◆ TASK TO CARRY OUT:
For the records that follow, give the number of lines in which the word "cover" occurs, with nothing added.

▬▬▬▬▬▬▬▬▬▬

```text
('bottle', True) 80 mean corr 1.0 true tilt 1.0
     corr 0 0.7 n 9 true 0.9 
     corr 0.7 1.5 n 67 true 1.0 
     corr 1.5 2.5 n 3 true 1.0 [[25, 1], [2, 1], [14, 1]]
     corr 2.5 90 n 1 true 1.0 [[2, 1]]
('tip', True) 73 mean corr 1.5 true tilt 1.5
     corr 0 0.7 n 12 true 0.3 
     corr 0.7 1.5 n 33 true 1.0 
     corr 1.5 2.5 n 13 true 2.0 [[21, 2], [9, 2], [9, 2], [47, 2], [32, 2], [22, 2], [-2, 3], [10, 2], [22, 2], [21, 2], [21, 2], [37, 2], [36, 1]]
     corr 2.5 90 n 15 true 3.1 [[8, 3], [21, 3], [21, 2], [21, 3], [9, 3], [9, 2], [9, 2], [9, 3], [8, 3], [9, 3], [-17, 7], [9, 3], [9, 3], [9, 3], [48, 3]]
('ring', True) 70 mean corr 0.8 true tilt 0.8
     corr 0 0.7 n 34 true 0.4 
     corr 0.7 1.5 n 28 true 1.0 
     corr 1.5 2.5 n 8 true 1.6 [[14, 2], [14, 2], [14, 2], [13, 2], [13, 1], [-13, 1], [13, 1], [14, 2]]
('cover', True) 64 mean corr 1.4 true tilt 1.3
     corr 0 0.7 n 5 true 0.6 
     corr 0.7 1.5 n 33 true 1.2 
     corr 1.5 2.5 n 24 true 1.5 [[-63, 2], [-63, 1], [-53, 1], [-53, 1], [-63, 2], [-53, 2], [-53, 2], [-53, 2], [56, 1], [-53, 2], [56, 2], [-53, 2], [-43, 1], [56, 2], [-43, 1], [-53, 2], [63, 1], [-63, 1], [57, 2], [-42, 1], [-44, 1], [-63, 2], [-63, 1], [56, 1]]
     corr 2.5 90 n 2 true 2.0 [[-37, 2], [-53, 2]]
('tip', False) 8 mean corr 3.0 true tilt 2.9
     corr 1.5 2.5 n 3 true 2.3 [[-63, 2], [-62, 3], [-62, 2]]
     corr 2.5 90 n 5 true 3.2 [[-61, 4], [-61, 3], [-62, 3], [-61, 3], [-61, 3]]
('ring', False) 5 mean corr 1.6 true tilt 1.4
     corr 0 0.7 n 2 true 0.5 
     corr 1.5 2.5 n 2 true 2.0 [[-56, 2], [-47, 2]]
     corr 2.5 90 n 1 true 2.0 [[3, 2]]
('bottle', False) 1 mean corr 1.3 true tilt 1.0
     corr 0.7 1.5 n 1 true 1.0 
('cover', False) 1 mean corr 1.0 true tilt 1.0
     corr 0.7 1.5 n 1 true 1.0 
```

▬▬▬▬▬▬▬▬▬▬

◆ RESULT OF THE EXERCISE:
2